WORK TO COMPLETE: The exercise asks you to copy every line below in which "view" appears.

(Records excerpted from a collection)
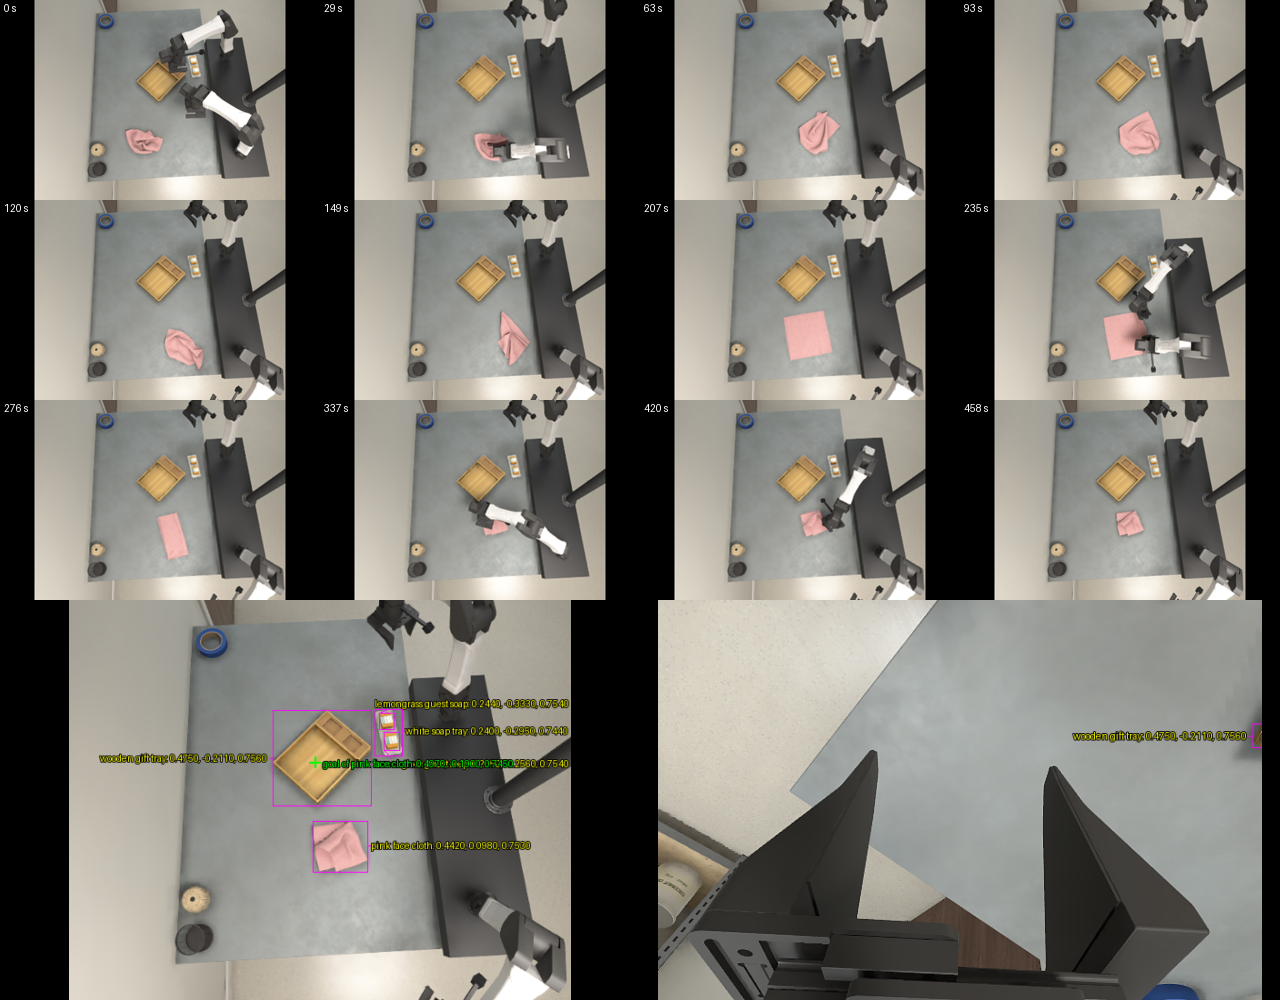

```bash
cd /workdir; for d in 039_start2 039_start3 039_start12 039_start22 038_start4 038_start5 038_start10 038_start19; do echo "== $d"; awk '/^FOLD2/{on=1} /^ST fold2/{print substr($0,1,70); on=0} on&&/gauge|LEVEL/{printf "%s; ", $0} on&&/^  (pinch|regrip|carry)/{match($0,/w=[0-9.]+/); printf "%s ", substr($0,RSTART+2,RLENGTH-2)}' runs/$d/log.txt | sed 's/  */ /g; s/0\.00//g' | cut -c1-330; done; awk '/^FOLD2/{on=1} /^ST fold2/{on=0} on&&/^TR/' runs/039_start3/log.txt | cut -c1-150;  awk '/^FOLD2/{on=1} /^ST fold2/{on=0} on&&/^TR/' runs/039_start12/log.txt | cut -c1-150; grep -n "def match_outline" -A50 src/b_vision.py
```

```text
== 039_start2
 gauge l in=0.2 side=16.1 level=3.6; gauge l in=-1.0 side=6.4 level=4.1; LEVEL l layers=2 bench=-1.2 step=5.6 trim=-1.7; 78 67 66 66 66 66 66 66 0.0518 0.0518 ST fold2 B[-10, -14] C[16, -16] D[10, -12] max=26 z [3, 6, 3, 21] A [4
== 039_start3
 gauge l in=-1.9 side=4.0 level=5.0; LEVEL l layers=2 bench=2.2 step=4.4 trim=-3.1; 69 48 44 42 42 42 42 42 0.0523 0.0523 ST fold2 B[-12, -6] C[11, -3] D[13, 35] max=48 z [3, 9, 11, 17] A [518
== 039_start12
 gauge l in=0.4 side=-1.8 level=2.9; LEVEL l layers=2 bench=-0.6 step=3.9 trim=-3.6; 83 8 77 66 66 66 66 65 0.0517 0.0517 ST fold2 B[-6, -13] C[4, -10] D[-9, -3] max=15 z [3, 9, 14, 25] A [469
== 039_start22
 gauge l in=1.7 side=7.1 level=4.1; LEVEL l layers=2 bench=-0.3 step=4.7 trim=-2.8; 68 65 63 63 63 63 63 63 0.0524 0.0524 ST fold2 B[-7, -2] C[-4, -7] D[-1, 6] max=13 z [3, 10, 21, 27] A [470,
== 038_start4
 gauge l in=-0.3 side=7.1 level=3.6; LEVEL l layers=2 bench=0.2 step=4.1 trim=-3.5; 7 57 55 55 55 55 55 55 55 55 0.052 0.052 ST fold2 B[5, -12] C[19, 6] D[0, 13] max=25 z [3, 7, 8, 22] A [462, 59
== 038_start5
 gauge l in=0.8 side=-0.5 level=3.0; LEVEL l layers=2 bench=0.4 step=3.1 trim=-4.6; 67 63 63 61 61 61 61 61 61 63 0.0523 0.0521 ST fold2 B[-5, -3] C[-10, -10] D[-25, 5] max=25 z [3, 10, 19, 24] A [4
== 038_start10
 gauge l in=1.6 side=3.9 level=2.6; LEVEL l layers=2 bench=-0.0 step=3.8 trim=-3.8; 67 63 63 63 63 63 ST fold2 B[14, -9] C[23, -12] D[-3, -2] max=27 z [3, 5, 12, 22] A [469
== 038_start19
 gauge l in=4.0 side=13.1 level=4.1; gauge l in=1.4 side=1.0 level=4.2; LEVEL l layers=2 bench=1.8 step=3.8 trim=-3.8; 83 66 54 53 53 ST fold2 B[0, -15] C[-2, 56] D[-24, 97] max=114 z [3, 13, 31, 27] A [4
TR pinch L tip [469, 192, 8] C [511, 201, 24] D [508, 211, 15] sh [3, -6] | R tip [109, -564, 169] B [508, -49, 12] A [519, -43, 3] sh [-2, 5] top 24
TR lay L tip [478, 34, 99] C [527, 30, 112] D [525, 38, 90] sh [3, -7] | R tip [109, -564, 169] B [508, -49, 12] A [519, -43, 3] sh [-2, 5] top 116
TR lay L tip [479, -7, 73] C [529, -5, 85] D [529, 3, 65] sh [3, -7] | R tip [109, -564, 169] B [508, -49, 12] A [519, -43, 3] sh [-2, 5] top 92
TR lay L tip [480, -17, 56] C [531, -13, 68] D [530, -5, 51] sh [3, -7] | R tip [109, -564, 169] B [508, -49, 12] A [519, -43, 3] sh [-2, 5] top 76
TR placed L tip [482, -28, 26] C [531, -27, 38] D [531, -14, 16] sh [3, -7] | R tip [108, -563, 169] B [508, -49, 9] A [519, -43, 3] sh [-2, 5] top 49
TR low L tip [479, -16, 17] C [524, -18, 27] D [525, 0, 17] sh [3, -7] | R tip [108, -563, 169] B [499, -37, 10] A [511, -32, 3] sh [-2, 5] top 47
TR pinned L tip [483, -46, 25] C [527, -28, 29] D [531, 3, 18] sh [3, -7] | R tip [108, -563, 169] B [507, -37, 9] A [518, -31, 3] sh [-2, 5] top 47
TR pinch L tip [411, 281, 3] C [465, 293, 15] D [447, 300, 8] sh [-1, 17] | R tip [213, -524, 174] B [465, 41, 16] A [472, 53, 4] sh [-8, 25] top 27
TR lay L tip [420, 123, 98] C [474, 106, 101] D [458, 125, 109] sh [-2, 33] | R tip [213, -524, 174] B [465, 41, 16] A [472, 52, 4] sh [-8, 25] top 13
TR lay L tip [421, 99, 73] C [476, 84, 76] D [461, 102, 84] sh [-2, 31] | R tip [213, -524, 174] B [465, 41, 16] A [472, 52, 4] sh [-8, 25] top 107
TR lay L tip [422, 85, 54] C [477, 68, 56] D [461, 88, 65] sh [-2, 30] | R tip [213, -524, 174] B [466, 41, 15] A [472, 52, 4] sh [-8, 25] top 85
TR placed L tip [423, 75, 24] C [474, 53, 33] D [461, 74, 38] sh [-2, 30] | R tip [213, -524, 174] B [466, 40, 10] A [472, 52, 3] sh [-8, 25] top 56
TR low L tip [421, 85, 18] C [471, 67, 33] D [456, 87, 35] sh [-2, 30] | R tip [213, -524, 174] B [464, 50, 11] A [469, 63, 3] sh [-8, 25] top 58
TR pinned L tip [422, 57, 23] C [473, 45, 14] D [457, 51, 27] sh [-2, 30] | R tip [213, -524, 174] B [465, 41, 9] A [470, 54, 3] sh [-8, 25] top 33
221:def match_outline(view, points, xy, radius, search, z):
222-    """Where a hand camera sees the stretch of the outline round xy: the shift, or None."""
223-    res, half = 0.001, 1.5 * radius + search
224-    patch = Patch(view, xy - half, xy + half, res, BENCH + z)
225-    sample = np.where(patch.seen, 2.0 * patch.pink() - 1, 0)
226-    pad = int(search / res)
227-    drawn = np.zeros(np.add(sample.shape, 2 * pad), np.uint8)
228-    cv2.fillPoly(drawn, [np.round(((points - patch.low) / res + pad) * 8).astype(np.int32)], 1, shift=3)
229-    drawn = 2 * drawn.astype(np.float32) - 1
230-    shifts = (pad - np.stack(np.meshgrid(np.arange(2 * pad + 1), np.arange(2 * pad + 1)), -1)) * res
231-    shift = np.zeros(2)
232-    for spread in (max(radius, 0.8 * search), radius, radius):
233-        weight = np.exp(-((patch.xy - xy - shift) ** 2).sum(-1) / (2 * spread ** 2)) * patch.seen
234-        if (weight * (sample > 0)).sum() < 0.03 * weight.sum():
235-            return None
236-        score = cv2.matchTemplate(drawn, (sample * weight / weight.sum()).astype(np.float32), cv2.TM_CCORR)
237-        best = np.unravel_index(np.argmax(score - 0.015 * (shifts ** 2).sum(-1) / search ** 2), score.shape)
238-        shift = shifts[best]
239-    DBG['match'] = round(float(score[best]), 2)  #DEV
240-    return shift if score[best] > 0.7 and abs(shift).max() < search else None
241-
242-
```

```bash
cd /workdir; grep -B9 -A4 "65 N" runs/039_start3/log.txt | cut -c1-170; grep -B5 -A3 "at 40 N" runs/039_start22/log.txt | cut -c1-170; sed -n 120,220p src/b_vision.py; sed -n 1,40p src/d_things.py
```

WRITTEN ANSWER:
221:def match_outline(view, points, xy, radius, search, z):
224-    patch = Patch(view, xy - half, xy + half, res, BENCH + z)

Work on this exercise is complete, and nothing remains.